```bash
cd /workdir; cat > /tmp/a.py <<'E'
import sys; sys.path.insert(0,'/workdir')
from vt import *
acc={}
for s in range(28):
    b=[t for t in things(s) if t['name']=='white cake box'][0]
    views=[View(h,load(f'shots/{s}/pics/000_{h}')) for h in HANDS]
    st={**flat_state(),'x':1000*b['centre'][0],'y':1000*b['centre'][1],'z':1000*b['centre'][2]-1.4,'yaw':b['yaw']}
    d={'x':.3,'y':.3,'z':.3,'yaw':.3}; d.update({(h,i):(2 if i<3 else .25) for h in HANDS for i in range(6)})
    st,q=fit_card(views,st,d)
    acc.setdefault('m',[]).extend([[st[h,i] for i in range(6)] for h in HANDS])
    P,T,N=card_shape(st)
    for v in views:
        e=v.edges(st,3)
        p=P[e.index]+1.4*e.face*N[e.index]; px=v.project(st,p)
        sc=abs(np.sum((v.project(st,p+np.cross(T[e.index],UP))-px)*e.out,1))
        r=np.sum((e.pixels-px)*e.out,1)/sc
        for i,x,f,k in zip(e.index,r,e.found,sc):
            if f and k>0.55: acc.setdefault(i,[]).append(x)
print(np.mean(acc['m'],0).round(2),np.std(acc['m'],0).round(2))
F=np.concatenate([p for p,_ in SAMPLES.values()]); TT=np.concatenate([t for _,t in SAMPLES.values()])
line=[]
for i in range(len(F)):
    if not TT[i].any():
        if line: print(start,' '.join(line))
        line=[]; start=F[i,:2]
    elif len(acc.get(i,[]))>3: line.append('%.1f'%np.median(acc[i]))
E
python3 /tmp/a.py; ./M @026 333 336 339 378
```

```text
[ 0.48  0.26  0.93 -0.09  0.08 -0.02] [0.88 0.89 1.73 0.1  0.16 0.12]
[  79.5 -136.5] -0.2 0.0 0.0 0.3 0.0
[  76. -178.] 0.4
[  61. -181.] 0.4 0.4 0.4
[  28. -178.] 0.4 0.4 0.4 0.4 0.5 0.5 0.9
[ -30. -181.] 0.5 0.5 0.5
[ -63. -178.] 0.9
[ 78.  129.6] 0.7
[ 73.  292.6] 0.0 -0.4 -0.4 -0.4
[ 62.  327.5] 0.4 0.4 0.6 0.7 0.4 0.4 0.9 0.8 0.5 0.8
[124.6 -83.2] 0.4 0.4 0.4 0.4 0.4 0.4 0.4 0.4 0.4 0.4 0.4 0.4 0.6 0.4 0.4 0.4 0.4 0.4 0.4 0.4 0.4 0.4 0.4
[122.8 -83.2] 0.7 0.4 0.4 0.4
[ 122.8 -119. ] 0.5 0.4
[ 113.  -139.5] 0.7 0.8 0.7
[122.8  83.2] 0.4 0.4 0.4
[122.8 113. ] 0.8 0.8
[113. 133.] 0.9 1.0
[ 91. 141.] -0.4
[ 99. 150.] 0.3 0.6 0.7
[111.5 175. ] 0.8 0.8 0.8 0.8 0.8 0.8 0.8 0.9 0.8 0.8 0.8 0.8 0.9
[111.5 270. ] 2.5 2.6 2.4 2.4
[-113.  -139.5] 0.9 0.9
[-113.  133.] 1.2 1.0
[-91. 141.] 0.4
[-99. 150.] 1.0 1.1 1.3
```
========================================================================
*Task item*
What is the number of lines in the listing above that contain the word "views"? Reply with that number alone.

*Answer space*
3